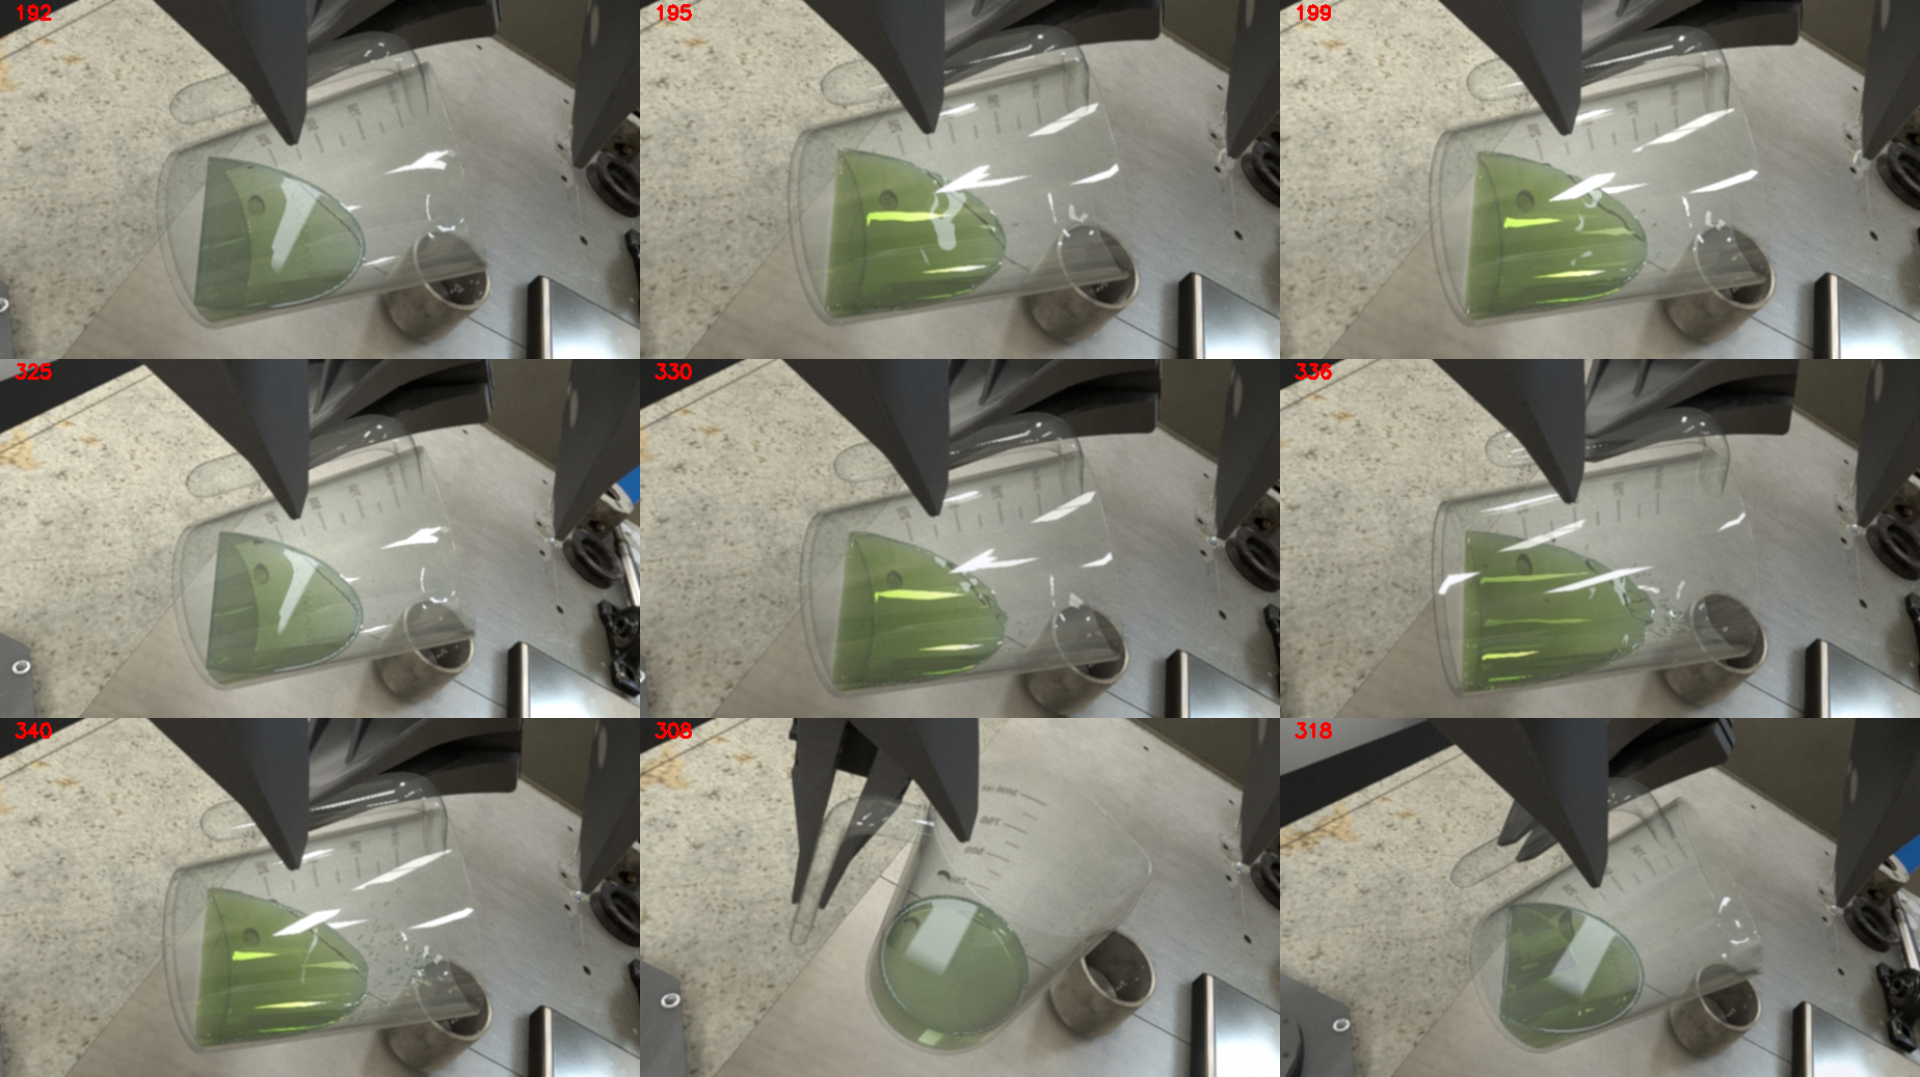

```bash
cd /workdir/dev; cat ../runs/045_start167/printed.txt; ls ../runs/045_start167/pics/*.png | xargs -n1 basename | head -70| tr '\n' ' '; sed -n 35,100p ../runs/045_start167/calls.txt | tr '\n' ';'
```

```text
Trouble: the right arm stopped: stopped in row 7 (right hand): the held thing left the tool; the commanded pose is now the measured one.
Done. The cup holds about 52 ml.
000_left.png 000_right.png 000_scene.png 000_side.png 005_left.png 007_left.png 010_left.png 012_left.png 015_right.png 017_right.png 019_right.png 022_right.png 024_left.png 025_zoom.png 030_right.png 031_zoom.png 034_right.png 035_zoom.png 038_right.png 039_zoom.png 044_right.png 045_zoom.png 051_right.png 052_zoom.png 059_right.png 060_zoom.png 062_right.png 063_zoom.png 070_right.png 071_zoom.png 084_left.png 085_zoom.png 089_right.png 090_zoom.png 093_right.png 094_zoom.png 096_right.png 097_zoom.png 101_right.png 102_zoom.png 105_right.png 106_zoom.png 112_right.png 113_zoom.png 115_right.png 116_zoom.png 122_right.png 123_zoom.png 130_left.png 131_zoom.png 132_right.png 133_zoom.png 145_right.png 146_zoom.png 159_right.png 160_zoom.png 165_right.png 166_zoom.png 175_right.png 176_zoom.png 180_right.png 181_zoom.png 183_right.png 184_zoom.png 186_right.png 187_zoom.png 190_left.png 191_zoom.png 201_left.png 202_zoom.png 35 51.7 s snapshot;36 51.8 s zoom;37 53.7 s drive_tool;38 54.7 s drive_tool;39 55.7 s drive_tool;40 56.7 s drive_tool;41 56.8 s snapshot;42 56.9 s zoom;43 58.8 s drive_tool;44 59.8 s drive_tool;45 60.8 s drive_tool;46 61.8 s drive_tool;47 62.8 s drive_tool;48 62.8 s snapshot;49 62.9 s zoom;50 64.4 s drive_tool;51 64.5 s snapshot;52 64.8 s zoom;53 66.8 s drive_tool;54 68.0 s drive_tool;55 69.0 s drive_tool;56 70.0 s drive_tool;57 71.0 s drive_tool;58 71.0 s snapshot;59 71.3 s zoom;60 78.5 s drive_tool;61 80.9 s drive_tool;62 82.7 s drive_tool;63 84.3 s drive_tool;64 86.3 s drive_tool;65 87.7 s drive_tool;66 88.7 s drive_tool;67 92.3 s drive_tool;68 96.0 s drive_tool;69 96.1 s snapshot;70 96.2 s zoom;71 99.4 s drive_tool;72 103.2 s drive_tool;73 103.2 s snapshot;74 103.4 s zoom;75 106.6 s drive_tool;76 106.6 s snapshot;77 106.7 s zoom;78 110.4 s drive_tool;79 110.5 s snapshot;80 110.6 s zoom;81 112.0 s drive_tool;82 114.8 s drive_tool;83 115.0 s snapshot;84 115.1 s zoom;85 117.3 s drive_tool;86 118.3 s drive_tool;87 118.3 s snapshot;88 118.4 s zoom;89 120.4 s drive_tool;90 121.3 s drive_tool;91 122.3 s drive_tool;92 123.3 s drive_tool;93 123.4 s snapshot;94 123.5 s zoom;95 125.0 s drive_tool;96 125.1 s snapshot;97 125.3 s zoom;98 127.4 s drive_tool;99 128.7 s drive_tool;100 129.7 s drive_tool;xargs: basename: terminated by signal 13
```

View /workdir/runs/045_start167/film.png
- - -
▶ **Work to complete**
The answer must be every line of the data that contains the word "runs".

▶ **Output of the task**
cd /workdir/dev; cat ../runs/045_start167/printed.txt; ls ../runs/045_start167/pics/*.png | xargs -n1 basename | head -70| tr '\n' ' '; sed -n 35,100p ../runs/045_start167/calls.txt | tr '\n' ';'
View /workdir/runs/045_start167/film.png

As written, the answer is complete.